Reversible coordinative binding and separation of sulfur dioxide in a robust metal–organic framework with open copper sites

Emissions of SO 2 from flue gas and marine transport have detrimental impacts on the environment and human health, but SO 2 is also an important industrial feedstock if it can be recovered, stored and transported efficiently. Here we report the exceptional adsorption and separation of SO 2 in a porous material, [Cu 2 (L)] (H 4 L = 4′,4‴-(pyridine-3,5-diyl)bis([1,1′-biphenyl]-3,5-dicarboxylic acid)), MFM-170. MFM-170 exhibits fully reversible SO 2 uptake of 17.5 mmol g −1 at 298 K and 1.0 bar, and the SO 2 binding domains for trapped molecules within MFM-170 have been determined.
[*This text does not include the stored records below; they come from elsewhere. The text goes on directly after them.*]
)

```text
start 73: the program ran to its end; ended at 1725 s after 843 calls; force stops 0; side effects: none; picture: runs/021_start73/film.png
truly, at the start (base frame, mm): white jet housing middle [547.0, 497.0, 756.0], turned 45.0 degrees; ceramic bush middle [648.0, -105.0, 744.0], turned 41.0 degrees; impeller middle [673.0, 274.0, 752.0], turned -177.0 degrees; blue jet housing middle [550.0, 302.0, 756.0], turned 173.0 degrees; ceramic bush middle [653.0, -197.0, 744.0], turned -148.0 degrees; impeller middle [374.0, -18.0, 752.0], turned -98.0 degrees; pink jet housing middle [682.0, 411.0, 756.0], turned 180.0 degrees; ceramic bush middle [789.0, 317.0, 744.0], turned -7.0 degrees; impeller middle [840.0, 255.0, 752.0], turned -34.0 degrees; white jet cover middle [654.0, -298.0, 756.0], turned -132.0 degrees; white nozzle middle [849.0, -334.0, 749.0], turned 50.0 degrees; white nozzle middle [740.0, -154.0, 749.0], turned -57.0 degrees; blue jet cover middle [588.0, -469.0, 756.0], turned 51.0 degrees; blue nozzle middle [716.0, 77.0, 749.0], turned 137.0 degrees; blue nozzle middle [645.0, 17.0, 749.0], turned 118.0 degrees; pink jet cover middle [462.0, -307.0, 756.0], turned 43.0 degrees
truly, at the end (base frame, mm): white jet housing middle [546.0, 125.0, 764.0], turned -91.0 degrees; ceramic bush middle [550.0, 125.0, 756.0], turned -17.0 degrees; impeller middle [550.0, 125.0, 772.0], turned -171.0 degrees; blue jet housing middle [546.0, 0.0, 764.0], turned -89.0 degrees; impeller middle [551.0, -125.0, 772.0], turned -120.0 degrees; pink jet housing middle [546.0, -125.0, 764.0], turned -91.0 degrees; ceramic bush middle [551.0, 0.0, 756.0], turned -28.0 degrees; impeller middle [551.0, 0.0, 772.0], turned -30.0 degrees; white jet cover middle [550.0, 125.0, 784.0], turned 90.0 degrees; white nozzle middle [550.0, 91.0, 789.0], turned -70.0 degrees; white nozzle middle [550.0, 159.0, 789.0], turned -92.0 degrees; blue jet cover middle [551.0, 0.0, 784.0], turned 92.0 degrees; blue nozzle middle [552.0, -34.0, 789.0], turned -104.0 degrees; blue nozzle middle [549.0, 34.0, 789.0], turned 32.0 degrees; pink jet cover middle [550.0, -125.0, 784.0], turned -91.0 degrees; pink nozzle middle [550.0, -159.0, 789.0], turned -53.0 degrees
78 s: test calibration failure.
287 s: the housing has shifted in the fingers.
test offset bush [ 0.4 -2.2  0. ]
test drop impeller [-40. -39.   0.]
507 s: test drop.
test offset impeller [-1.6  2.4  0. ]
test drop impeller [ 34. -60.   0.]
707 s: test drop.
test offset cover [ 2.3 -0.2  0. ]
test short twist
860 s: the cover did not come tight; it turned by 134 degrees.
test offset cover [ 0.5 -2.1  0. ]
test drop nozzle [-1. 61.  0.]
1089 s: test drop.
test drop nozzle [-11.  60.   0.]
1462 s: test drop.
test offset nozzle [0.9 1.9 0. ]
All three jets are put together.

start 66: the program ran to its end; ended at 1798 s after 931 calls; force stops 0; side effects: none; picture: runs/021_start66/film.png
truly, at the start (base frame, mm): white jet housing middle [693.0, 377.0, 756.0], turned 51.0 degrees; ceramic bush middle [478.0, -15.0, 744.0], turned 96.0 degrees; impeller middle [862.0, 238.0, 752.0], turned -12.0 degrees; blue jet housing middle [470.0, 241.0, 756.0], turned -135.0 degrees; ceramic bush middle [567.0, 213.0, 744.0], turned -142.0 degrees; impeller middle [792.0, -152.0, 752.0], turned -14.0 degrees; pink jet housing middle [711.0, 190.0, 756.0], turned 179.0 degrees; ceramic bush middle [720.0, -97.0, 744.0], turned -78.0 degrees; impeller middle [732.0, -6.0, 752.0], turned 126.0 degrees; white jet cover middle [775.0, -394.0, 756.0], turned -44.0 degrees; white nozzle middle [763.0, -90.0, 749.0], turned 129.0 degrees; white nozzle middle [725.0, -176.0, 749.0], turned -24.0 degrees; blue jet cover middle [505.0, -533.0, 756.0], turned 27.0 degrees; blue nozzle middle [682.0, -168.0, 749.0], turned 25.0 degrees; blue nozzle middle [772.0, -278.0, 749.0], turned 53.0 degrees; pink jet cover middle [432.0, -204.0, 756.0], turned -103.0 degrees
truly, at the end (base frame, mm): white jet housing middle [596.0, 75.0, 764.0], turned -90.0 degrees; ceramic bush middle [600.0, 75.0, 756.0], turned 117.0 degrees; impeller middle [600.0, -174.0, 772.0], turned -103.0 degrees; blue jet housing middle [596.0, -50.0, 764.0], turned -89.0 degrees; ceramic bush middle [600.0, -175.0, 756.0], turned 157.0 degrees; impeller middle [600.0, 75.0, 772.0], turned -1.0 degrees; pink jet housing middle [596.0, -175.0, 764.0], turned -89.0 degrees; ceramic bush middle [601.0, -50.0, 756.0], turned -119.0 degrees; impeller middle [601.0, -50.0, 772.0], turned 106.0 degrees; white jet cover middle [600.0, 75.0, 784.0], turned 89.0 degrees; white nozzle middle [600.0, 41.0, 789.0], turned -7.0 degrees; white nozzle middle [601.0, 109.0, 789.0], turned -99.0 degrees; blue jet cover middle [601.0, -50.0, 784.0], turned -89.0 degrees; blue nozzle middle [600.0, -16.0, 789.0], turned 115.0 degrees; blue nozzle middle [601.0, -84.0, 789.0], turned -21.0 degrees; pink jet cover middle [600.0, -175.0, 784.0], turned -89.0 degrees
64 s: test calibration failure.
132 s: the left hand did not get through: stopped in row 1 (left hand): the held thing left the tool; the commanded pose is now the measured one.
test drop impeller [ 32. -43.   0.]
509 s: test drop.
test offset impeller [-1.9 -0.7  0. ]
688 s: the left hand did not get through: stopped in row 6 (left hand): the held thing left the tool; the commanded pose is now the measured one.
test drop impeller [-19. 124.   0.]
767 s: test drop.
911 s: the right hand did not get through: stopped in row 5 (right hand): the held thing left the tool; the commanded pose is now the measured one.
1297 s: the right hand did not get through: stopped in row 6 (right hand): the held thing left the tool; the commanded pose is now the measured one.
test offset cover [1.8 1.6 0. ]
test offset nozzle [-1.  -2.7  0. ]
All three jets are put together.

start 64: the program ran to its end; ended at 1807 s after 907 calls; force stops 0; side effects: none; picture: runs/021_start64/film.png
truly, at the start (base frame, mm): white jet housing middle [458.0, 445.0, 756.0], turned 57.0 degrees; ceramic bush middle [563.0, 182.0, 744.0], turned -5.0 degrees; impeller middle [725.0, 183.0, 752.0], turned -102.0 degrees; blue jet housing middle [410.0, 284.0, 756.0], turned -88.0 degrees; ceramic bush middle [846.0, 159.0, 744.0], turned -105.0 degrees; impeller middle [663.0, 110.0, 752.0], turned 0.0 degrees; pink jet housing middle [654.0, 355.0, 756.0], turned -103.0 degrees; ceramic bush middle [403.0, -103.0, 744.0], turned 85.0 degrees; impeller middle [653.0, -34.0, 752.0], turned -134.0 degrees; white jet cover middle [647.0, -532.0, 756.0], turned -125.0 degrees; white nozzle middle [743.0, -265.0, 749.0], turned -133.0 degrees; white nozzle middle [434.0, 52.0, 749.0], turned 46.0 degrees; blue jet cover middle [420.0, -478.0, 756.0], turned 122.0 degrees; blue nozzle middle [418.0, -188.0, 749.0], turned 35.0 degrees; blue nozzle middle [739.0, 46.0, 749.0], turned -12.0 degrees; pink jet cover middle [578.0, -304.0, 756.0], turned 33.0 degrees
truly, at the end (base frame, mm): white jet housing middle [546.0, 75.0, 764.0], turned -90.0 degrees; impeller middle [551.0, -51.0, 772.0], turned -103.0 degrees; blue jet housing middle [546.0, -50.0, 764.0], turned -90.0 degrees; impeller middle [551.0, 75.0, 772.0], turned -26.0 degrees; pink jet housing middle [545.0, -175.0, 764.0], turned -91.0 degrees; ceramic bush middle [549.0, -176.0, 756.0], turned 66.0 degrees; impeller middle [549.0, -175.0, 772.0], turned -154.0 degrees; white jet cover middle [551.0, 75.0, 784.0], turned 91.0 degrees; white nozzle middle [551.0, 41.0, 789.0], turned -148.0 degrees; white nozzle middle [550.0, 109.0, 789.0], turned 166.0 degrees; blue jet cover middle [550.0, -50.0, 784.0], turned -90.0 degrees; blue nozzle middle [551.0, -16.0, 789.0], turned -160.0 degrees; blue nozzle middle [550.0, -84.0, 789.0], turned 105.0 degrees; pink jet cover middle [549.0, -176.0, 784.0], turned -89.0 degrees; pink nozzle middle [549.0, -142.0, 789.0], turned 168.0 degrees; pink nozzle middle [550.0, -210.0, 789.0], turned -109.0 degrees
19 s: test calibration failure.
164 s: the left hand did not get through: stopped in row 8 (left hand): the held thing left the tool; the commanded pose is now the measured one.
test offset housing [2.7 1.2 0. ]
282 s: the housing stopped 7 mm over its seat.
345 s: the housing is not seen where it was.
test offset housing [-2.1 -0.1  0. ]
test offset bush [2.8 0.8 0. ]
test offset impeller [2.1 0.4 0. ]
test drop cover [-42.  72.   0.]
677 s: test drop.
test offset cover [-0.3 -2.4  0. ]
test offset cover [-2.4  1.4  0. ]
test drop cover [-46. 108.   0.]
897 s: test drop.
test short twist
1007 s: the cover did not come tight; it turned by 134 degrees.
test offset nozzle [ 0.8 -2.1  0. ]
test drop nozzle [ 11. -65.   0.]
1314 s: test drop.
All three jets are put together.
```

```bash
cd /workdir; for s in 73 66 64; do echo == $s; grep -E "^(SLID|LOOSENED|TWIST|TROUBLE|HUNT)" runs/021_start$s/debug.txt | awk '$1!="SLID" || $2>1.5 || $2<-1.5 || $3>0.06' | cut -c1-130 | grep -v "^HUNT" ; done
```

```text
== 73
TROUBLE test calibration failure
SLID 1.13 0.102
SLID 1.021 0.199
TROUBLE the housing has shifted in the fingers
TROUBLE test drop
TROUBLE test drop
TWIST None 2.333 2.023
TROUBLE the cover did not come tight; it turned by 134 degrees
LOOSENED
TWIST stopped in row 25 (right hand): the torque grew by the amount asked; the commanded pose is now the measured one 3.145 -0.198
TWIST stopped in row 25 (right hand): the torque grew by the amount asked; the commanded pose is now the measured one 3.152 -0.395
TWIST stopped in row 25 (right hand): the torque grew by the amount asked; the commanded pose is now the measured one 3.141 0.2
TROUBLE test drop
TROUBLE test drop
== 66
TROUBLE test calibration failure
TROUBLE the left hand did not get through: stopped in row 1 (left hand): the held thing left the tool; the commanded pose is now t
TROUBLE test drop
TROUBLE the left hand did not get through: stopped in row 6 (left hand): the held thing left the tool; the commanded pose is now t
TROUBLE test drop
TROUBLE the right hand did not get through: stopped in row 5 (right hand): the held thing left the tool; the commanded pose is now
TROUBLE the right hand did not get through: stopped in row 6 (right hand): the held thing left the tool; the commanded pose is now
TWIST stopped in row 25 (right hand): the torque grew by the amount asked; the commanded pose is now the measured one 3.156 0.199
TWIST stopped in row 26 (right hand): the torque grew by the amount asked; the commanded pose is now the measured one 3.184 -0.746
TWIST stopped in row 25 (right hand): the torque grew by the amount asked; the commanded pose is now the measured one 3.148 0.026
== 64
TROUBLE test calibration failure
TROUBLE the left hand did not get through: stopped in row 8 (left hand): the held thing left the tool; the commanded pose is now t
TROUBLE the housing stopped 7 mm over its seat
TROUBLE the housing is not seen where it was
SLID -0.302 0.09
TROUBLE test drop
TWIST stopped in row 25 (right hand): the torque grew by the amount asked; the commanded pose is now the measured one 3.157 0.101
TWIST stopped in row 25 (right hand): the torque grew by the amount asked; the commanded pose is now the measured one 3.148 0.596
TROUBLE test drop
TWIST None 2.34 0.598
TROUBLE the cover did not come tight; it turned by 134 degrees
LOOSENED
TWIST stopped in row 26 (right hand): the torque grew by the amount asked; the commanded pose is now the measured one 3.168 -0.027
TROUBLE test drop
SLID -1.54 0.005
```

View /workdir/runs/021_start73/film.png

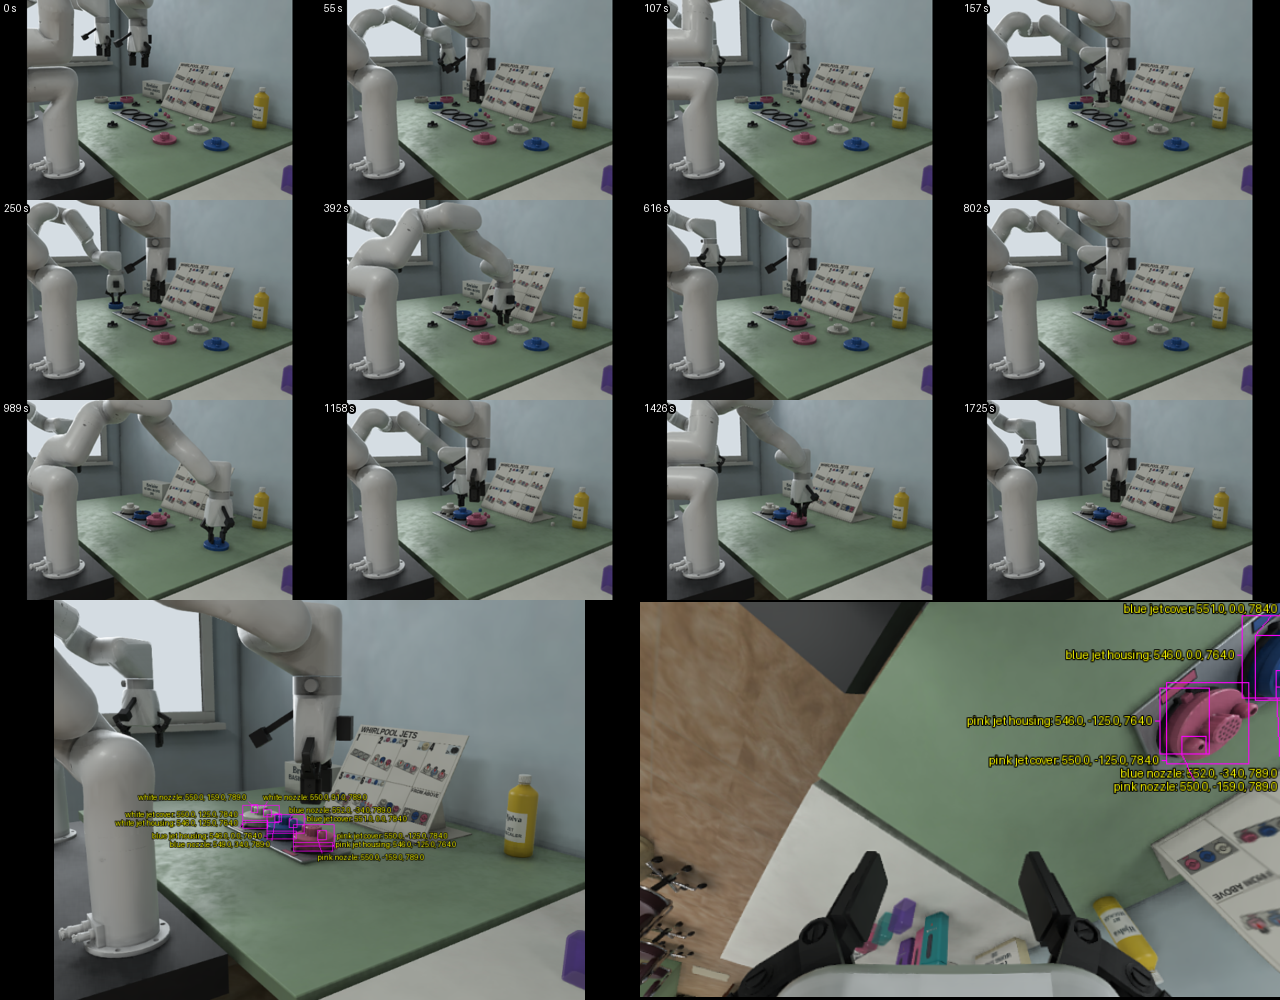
We report the reversible coordination of SO 2 to open Cu( ii ) sites, which contributes to excellent adsorption thermodynamics and selectivities for SO 2 binding and facile regeneration of MFM-170 after desorption. MFM-170 is stable to water, acid and base and shows great promise for the dynamic separation of SO 2 from simulated flue gas mixtures, as confirmed by breakthrough experiments. Metal–organic framework capture materials could reduce the environmental impact of SO 2 emissions but can have limited stability and poor reversibility. Here, a metal–organic framework with open Cu( ii ) sites with fully reversible SO 2 uptake of 17.5 mmol g −1 under ambient conditions is reported.